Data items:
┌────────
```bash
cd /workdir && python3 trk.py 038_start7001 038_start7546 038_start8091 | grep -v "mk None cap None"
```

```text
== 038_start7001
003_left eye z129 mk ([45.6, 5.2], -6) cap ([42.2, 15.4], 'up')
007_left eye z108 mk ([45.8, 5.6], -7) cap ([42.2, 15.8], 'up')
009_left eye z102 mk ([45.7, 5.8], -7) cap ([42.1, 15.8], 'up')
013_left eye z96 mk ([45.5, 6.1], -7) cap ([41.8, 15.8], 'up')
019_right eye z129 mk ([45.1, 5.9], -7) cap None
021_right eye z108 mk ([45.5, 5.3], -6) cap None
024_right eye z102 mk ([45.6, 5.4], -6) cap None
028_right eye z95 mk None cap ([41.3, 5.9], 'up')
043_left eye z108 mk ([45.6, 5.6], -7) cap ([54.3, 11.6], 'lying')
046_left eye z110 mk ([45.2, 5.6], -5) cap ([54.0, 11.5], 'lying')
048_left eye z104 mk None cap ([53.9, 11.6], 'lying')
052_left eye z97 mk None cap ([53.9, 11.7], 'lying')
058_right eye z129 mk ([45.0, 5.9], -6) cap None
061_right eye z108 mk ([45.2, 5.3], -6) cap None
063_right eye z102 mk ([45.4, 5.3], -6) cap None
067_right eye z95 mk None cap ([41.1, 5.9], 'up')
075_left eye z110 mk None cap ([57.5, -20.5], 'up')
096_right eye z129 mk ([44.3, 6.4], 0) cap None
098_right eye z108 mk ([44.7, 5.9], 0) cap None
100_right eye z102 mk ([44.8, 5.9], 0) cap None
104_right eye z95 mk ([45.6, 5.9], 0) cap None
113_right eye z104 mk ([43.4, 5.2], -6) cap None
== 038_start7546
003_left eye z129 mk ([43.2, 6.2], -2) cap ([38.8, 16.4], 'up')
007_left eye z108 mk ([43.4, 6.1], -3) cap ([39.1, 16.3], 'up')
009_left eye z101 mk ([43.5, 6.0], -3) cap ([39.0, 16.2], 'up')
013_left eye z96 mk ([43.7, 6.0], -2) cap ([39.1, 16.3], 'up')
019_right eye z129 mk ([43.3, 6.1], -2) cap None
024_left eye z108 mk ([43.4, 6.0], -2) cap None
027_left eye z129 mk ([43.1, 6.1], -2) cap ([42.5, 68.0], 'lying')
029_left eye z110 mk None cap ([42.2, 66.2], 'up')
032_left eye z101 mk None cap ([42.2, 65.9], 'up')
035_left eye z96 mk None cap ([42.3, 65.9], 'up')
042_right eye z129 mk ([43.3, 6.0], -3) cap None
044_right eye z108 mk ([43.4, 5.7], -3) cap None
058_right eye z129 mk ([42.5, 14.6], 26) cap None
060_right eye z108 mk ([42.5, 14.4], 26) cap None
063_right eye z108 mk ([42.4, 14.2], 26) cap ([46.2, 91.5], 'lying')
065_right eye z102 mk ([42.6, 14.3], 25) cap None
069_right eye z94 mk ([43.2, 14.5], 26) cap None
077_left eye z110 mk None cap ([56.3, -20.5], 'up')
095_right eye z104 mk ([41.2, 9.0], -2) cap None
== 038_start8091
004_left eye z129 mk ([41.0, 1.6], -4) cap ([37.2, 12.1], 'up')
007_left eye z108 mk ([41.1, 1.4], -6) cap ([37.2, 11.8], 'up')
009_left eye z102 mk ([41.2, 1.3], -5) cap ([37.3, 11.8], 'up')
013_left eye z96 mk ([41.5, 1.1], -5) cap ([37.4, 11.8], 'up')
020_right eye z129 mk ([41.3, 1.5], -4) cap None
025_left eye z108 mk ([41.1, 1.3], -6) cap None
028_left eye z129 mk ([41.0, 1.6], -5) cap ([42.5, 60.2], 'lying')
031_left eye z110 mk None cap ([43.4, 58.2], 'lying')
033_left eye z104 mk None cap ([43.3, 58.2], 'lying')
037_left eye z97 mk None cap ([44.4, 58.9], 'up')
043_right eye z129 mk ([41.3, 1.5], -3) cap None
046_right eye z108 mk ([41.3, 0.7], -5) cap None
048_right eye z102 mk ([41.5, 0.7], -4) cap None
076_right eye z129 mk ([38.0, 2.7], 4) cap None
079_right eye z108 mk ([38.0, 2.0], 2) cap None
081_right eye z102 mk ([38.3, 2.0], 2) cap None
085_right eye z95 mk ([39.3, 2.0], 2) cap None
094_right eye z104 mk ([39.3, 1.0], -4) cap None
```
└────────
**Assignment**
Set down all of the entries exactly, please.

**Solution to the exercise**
```bash
cd /workdir && python3 trk.py 038_start7001 038_start7546 038_start8091 | grep -v "mk None cap None"
```

```text
== 038_start7001
003_left eye z129 mk ([45.6, 5.2], -6) cap ([42.2, 15.4], 'up')
007_left eye z108 mk ([45.8, 5.6], -7) cap ([42.2, 15.8], 'up')
009_left eye z102 mk ([45.7, 5.8], -7) cap ([42.1, 15.8], 'up')
013_left eye z96 mk ([45.5, 6.1], -7) cap ([41.8, 15.8], 'up')
019_right eye z129 mk ([45.1, 5.9], -7) cap None
021_right eye z108 mk ([45.5, 5.3], -6) cap None
024_right eye z102 mk ([45.6, 5.4], -6) cap None
028_right eye z95 mk None cap ([41.3, 5.9], 'up')
043_left eye z108 mk ([45.6, 5.6], -7) cap ([54.3, 11.6], 'lying')
046_left eye z110 mk ([45.2, 5.6], -5) cap ([54.0, 11.5], 'lying')
048_left eye z104 mk None cap ([53.9, 11.6], 'lying')
052_left eye z97 mk None cap ([53.9, 11.7], 'lying')
058_right eye z129 mk ([45.0, 5.9], -6) cap None
061_right eye z108 mk ([45.2, 5.3], -6) cap None
063_right eye z102 mk ([45.4, 5.3], -6) cap None
067_right eye z95 mk None cap ([41.1, 5.9], 'up')
075_left eye z110 mk None cap ([57.5, -20.5], 'up')
096_right eye z129 mk ([44.3, 6.4], 0) cap None
098_right eye z108 mk ([44.7, 5.9], 0) cap None
100_right eye z102 mk ([44.8, 5.9], 0) cap None
104_right eye z95 mk ([45.6, 5.9], 0) cap None
113_right eye z104 mk ([43.4, 5.2], -6) cap None
== 038_start7546
003_left eye z129 mk ([43.2, 6.2], -2) cap ([38.8, 16.4], 'up')
007_left eye z108 mk ([43.4, 6.1], -3) cap ([39.1, 16.3], 'up')
009_left eye z101 mk ([43.5, 6.0], -3) cap ([39.0, 16.2], 'up')
013_left eye z96 mk ([43.7, 6.0], -2) cap ([39.1, 16.3], 'up')
019_right eye z129 mk ([43.3, 6.1], -2) cap None
024_left eye z108 mk ([43.4, 6.0], -2) cap None
027_left eye z129 mk ([43.1, 6.1], -2) cap ([42.5, 68.0], 'lying')
029_left eye z110 mk None cap ([42.2, 66.2], 'up')
032_left eye z101 mk None cap ([42.2, 65.9], 'up')
035_left eye z96 mk None cap ([42.3, 65.9], 'up')
042_right eye z129 mk ([43.3, 6.0], -3) cap None
044_right eye z108 mk ([43.4, 5.7], -3) cap None
058_right eye z129 mk ([42.5, 14.6], 26) cap None
060_right eye z108 mk ([42.5, 14.4], 26) cap None
063_right eye z108 mk ([42.4, 14.2], 26) cap ([46.2, 91.5], 'lying')
065_right eye z102 mk ([42.6, 14.3], 25) cap None
069_right eye z94 mk ([43.2, 14.5], 26) cap None
077_left eye z110 mk None cap ([56.3, -20.5], 'up')
095_right eye z104 mk ([41.2, 9.0], -2) cap None
== 038_start8091
004_left eye z129 mk ([41.0, 1.6], -4) cap ([37.2, 12.1], 'up')
007_left eye z108 mk ([41.1, 1.4], -6) cap ([37.2, 11.8], 'up')
009_left eye z102 mk ([41.2, 1.3], -5) cap ([37.3, 11.8], 'up')
013_left eye z96 mk ([41.5, 1.1], -5) cap ([37.4, 11.8], 'up')
020_right eye z129 mk ([41.3, 1.5], -4) cap None
025_left eye z108 mk ([41.1, 1.3], -6) cap None
028_left eye z129 mk ([41.0, 1.6], -5) cap ([42.5, 60.2], 'lying')
031_left eye z110 mk None cap ([43.4, 58.2], 'lying')
033_left eye z104 mk None cap ([43.3, 58.2], 'lying')
037_left eye z97 mk None cap ([44.4, 58.9], 'up')
043_right eye z129 mk ([41.3, 1.5], -3) cap None
046_right eye z108 mk ([41.3, 0.7], -5) cap None
048_right eye z102 mk ([41.5, 0.7], -4) cap None
076_right eye z129 mk ([38.0, 2.7], 4) cap None
079_right eye z108 mk ([38.0, 2.0], 2) cap None
081_right eye z102 mk ([38.3, 2.0], 2) cap None
085_right eye z95 mk ([39.3, 2.0], 2) cap None
094_right eye z104 mk ([39.3, 1.0], -4) cap None
```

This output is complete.